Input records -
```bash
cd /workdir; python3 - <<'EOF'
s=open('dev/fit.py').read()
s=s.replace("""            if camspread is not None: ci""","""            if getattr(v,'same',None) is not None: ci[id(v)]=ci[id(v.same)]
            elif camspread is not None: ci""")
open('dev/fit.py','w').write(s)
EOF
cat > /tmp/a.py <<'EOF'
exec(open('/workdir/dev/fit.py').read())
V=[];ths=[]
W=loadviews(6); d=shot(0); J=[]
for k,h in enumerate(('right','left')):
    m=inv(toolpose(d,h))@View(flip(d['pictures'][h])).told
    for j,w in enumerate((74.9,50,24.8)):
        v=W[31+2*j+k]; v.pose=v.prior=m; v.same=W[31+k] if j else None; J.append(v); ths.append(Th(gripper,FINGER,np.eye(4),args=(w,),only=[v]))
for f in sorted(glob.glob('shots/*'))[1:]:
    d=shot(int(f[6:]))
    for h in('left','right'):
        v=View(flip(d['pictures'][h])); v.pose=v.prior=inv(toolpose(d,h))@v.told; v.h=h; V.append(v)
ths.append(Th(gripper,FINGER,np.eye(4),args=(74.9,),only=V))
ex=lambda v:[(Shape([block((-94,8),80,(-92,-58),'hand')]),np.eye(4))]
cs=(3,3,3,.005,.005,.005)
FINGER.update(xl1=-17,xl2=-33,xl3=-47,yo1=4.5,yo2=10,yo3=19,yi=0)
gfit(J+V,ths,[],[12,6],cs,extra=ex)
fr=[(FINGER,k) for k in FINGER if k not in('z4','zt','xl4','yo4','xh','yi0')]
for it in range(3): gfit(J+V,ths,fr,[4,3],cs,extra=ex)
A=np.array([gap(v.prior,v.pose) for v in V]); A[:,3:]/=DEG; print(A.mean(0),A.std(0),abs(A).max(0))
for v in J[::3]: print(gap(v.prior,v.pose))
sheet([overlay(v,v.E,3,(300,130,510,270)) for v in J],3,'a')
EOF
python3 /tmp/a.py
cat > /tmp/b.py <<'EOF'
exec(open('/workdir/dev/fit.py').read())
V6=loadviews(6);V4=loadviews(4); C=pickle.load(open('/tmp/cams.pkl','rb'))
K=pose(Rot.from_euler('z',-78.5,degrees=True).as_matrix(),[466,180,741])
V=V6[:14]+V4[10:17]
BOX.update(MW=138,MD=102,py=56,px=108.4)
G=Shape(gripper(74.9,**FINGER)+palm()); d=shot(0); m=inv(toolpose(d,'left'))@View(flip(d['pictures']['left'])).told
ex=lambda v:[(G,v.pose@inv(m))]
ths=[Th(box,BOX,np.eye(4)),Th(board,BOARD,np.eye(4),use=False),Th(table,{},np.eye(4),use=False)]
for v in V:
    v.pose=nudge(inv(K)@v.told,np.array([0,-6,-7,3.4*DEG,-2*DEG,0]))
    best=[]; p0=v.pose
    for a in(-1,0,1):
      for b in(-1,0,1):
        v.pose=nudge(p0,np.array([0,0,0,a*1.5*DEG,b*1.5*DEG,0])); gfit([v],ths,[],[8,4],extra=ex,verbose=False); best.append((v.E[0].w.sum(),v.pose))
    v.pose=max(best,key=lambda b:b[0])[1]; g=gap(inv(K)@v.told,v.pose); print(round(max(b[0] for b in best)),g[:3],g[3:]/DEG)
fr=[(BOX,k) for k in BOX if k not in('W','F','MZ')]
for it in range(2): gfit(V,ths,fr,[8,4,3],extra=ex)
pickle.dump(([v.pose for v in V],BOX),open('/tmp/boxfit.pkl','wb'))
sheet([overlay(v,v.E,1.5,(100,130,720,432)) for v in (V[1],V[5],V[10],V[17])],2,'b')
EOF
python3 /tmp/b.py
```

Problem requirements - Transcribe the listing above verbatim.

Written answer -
```bash
cd /workdir; python3 - <<'EOF'
s=open('dev/fit.py').read()
s=s.replace("""            if camspread is not None: ci""","""            if getattr(v,'same',None) is not None: ci[id(v)]=ci[id(v.same)]
            elif camspread is not None: ci""")
open('dev/fit.py','w').write(s)
EOF
cat > /tmp/a.py <<'EOF'
exec(open('/workdir/dev/fit.py').read())
V=[];ths=[]
W=loadviews(6); d=shot(0); J=[]
for k,h in enumerate(('right','left')):
    m=inv(toolpose(d,h))@View(flip(d['pictures'][h])).told
    for j,w in enumerate((74.9,50,24.8)):
        v=W[31+2*j+k]; v.pose=v.prior=m; v.same=W[31+k] if j else None; J.append(v); ths.append(Th(gripper,FINGER,np.eye(4),args=(w,),only=[v]))
for f in sorted(glob.glob('shots/*'))[1:]:
    d=shot(int(f[6:]))
    for h in('left','right'):
        v=View(flip(d['pictures'][h])); v.pose=v.prior=inv(toolpose(d,h))@v.told; v.h=h; V.append(v)
ths.append(Th(gripper,FINGER,np.eye(4),args=(74.9,),only=V))
ex=lambda v:[(Shape([block((-94,8),80,(-92,-58),'hand')]),np.eye(4))]
cs=(3,3,3,.005,.005,.005)
FINGER.update(xl1=-17,xl2=-33,xl3=-47,yo1=4.5,yo2=10,yo3=19,yi=0)
gfit(J+V,ths,[],[12,6],cs,extra=ex)
fr=[(FINGER,k) for k in FINGER if k not in('z4','zt','xl4','yo4','xh','yi0')]
for it in range(3): gfit(J+V,ths,fr,[4,3],cs,extra=ex)
A=np.array([gap(v.prior,v.pose) for v in V]); A[:,3:]/=DEG; print(A.mean(0),A.std(0),abs(A).max(0))
for v in J[::3]: print(gap(v.prior,v.pose))
sheet([overlay(v,v.E,3,(300,130,510,270)) for v in J],3,'a')
EOF
python3 /tmp/a.py
cat > /tmp/b.py <<'EOF'
exec(open('/workdir/dev/fit.py').read())
V6=loadviews(6);V4=loadviews(4); C=pickle.load(open('/tmp/cams.pkl','rb'))
K=pose(Rot.from_euler('z',-78.5,degrees=True).as_matrix(),[466,180,741])
V=V6[:14]+V4[10:17]
BOX.update(MW=138,MD=102,py=56,px=108.4)
G=Shape(gripper(74.9,**FINGER)+palm()); d=shot(0); m=inv(toolpose(d,'left'))@View(flip(d['pictures']['left'])).told
ex=lambda v:[(G,v.pose@inv(m))]
ths=[Th(box,BOX,np.eye(4)),Th(board,BOARD,np.eye(4),use=False),Th(table,{},np.eye(4),use=False)]
for v in V:
    v.pose=nudge(inv(K)@v.told,np.array([0,-6,-7,3.4*DEG,-2*DEG,0]))
    best=[]; p0=v.pose
    for a in(-1,0,1):
      for b in(-1,0,1):
        v.pose=nudge(p0,np.array([0,0,0,a*1.5*DEG,b*1.5*DEG,0])); gfit([v],ths,[],[8,4],extra=ex,verbose=False); best.append((v.E[0].w.sum(),v.pose))
    v.pose=max(best,key=lambda b:b[0])[1]; g=gap(inv(K)@v.told,v.pose); print(round(max(b[0] for b in best)),g[:3],g[3:]/DEG)
fr=[(BOX,k) for k in BOX if k not in('W','F','MZ')]
for it in range(2): gfit(V,ths,fr,[8,4,3],extra=ex)
pickle.dump(([v.pose for v in V],BOX),open('/tmp/boxfit.pkl','wb'))
sheet([overlay(v,v.E,1.5,(100,130,720,432)) for v in (V[1],V[5],V[10],V[17])],2,'b')
EOF
python3 /tmp/b.py
```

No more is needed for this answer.